The Bruins drafted the following players at the 2013 NHL entry draft, in Newark, New Jersey, on June 30, 2013.

| Round | # | Player | Pos | Nationality | College/Junior/Club team (League) |
|---|---|---|---|---|---|
| 2 | 60 | Linus Arnesson | Defence | Sweden | Djurgardens IF (HockeyAllsvenskan) |
| 3 | 90 | Peter Cehlarik | Left wing | Slovakia | Lulea HF (SHL) |
| 4 | 120 | Ryan Fitzgerald | Center | United States | Valley Jr.

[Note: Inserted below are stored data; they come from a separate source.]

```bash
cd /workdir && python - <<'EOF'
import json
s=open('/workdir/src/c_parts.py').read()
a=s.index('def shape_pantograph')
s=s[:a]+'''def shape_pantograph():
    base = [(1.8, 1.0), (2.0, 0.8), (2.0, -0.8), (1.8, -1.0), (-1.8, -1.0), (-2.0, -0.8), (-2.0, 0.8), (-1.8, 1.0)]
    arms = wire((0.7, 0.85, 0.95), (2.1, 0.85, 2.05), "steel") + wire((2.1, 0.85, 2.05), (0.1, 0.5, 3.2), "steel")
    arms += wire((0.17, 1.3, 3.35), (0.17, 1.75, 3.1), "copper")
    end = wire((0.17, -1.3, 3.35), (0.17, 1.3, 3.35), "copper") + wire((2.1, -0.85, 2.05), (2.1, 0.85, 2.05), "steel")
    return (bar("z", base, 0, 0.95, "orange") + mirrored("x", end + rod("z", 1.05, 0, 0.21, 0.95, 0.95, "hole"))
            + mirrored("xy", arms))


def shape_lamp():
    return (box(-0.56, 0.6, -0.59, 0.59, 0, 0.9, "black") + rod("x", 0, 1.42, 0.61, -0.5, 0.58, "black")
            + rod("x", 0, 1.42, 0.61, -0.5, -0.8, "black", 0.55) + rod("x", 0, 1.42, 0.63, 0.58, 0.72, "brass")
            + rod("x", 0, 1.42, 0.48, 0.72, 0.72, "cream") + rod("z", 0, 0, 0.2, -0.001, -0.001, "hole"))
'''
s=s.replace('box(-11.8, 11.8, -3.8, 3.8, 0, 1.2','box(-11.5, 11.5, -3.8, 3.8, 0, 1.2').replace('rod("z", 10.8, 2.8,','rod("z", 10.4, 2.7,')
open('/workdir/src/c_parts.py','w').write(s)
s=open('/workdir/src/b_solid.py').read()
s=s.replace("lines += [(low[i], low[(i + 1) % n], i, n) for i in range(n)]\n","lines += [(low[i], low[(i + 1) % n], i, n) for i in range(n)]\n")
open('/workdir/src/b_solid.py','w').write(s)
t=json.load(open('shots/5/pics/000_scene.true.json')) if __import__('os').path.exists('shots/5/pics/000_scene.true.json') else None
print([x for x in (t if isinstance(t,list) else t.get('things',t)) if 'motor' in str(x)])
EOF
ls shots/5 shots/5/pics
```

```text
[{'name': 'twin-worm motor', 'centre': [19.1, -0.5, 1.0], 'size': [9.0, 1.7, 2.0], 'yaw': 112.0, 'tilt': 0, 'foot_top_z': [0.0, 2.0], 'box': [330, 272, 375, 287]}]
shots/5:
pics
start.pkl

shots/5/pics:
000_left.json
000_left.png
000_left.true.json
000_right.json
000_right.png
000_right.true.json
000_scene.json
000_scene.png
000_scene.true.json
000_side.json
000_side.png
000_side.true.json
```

Warriors (EJHL) |
| 5 | 150 | Wiley Sherman | Defence | United States | Hotchkiss School (USHS) |
| 6 | 180 | Anton Blidh | Left wing | Sweden | Frolunda J20 (J20 SuperElit) |
| 7 | 210 | Mitchell Dempsey | Left wing | Canada | Sault Ste. Marie Greyhounds (OHL) |

- Draft notes
- Boston's first-round pick went to the Dallas Stars, as the result of a trade on April 2, 2013 that sent Jaromir Jagr to Boston, in exchange for Lane MacDermid, Cody Payne, and this pick.